Jacques-Raymond Brascassat was born in Bordeaux on August 30, 1804. He began his artistic career there at the age of 14 with the landscape painter Théodore Richard and showed an early interest in drawing animals.  By 1825 he was studying under Louis Hersent at the École des Beaux-Arts in Paris and was sent to Italy the following year, despite coming only second in the Prix de Rome with Hunt of Meleager (Bordeaux, Musée de Beaux-Arts).  In Rome, Brascassat met Théodore-Caruelle d'Aligny, with whom he spent most of his first year sketching in the surrounding countryside.  The history paintings he sent back to Paris, however, met with little success.  Returning to Paris in 1830, he rejoined d'Aligny at Barbizon in 1831 and exhibited six landscapes of the area at the Paris Salon.

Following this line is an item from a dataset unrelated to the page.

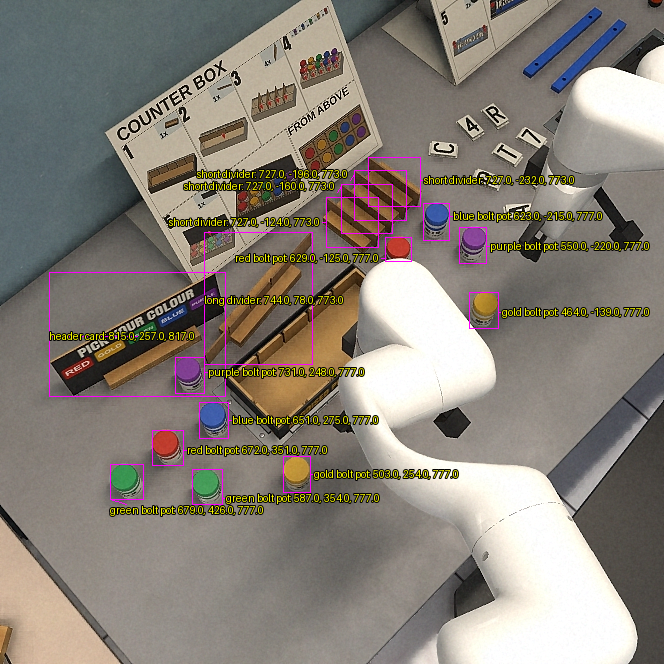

At the Salon of 1831 Brascassat received a first prize for his landscapes, while a special mention was made of his animal pieces, a genre that he subsequently made his own, abandoning history painting completely.  By 1837 when he exhibited Bulls Fighting (Nantes, Musée de Beaux-Arts) at the Salon his reputation as an animal painter was firmly established.  He last exhibited at the Salon of 1845, mainly due to failing health, despite his reception as an Academician the following year.  Brascassat continued to produce landscapes, drawing when he was no longer able to paint, until his death in Paris on February 28, 1867.

The present work, one of his Salon entries for 1845 and created at the height of  Brascassat's artistic skill and popularity, depicts two bulls defending a cow from attacking wolves.  The masterful and dramatic setting reveals the artist's skill as a landscape painter.